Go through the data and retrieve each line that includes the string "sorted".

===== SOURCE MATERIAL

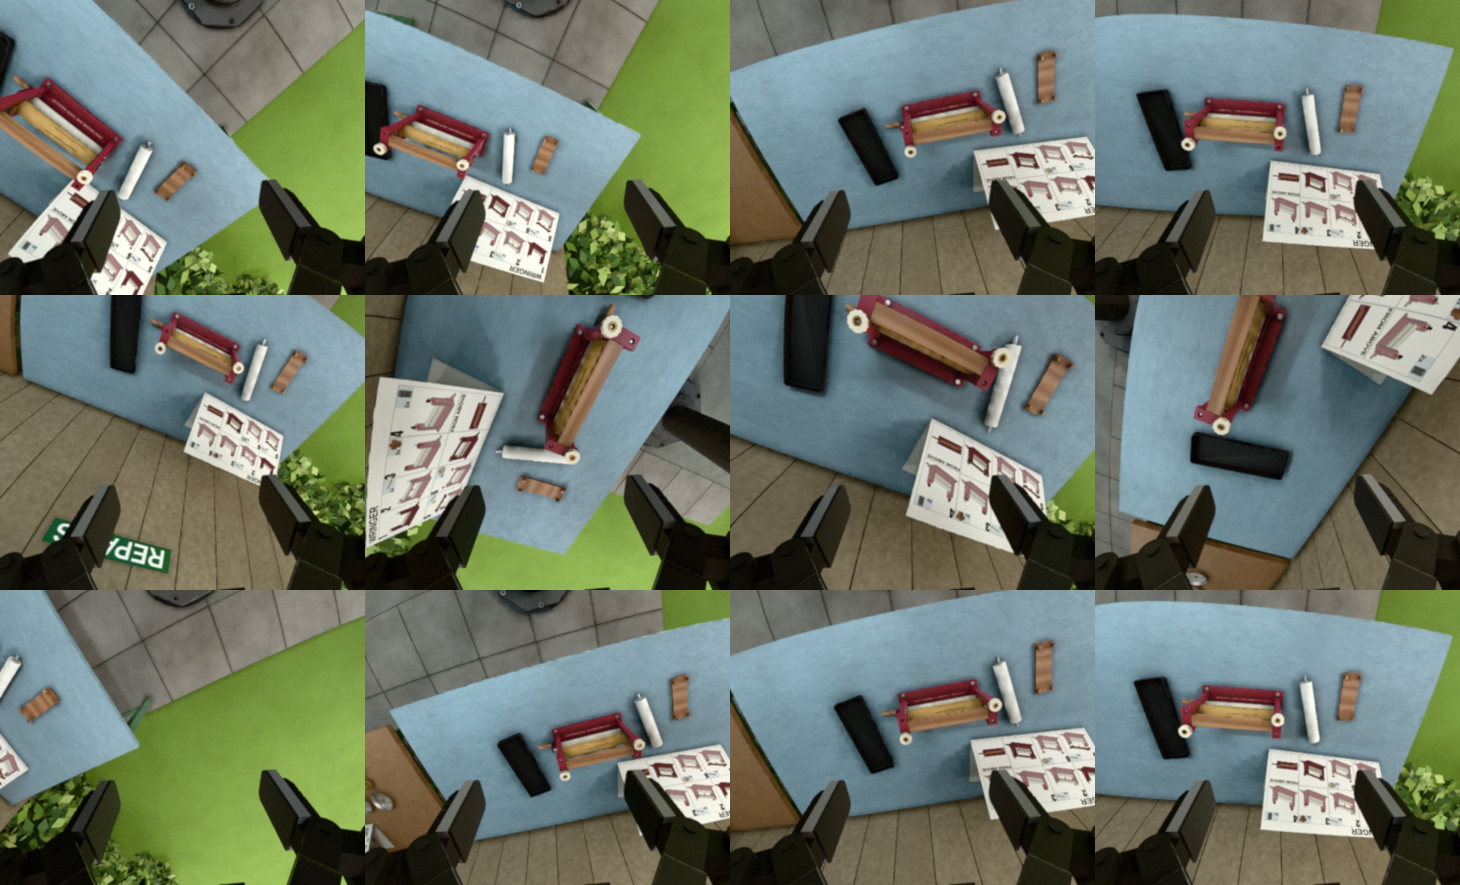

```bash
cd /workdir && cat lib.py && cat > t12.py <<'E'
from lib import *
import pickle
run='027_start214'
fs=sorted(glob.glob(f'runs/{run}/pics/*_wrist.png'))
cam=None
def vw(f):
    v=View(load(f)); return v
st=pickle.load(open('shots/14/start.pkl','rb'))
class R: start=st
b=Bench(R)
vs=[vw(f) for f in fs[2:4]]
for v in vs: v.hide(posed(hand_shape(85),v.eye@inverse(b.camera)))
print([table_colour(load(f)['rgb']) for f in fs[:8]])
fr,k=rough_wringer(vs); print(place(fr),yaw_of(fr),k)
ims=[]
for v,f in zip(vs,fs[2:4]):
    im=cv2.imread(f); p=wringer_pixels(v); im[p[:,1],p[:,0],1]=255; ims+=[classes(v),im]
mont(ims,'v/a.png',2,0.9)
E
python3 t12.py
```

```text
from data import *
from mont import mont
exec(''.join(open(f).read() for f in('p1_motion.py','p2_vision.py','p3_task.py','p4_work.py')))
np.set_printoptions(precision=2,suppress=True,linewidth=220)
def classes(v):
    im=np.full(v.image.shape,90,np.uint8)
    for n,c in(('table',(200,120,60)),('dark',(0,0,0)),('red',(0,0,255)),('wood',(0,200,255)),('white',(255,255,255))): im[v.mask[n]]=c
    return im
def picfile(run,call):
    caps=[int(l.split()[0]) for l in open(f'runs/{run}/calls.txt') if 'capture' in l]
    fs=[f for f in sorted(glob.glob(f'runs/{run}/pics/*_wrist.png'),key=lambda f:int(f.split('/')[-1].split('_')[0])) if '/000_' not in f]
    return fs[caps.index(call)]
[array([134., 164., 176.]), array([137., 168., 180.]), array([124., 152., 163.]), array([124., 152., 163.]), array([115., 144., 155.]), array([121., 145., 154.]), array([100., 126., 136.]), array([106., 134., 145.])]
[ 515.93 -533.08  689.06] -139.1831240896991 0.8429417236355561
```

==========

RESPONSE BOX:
fs=sorted(glob.glob(f'runs/{run}/pics/*_wrist.png'))
    fs=[f for f in sorted(glob.glob(f'runs/{run}/pics/*_wrist.png'),key=lambda f:int(f.split('/')[-1].split('_')[0])) if '/000_' not in f]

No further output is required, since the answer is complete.